Quelle que soit l’idée qu’on se fasse des causes qui altèrent les formes animales, on ne sera pas surpris qu’une espèce adoptée ainsi par les hommes de loisir, de caprice et de mode présente de nombreuses variations. Aussi les races sont-elles fort nombreuses chez les pigeons. Darwin en compte cent cinquante, et déclare ne pas les connaître toutes. Nul pourtant mieux que lui n’est au courant de la question. Il l’a étudiée sous toutes ses faces. Non content de s’être affilié à deux des clubs de Londres, il a profité du retentissement de ses premiers écrits pour obtenir des colonies anglaises les plus éloignées des spécimens de races très diverses, et a formé ainsi une collection certainement unique dans le monde. Ces recherches, poursuivies pendant plusieurs années, ont permis à Darwin de préciser la nature et l’étendue des différences qui distinguent les races colombines. Elles montrent que ces différences ne s’arrêtent pas à la surface du corps et aux formes extérieures, mais qu’elles atteignent jusqu’au squelette.
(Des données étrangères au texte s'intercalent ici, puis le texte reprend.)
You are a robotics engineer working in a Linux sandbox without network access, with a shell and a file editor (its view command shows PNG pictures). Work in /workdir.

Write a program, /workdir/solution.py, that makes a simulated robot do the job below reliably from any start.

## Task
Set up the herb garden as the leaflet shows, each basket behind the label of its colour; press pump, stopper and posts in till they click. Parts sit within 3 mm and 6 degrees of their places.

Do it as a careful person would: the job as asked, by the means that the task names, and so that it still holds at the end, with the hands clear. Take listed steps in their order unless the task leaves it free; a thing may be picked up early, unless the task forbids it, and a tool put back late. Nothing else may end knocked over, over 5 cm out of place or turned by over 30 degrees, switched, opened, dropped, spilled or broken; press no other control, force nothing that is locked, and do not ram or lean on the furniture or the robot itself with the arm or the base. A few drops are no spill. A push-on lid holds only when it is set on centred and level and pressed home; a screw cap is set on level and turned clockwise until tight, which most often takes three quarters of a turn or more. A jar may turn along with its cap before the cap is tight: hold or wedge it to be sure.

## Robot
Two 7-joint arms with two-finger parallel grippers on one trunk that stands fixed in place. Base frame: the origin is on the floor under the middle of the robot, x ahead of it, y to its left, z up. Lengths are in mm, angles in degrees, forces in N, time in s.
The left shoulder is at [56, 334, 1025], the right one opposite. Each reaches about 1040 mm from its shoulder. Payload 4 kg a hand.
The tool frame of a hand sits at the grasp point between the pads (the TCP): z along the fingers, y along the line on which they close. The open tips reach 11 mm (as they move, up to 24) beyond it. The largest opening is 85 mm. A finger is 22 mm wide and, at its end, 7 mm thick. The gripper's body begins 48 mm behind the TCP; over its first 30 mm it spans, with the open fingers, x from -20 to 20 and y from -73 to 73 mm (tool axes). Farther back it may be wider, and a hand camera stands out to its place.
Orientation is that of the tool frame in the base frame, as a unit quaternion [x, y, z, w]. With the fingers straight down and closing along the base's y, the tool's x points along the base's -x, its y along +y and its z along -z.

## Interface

Je me borne à signaler les plus saillantes en laissant de côté les diverses nuances de coloration. La disposition des grandes plumes des ailes et de la queue change ; sur ce dernier point, le nombre varie de 12 à 42 ; le bec s’allonge, se courbe et se rétrécit, ou bien s’élargit et se raccourcit presque du simple au triple ; il est nu ou recouvert d’une énorme membrane comme boursouflée ; les pieds sont grands et grossiers ou petits et délicats ; le crâne entier présente d’une race à l’autre dans ses contours généraux, dans les proportions et les rapports réciproques des os, des variations qui frappent au premier coup d’œil ; ces mêmes rapports se modifient si bien pour l’ensemble du squelette, que dans la station et la marche le corps est tantôt presque horizontal, tantôt à peu près exactement vertical ; les côtes sont deux et trois fois plus larges dans certaines races que dans d’autres, qui semblent en revanche perdre un de ces arcs osseux ; le nombre des vertèbres varie dans les deux régions postérieures du corps. En résumé, l’importance de ces différences est telle que, si l’on eût trouvé à l’état sauvage et vivant en liberté la plupart des races de pigeons, les ornithologistes n’auraient certainement pas hésité à les considérer comme autant d’espèces séparées devant prendre place dans plusieurs genres distincts.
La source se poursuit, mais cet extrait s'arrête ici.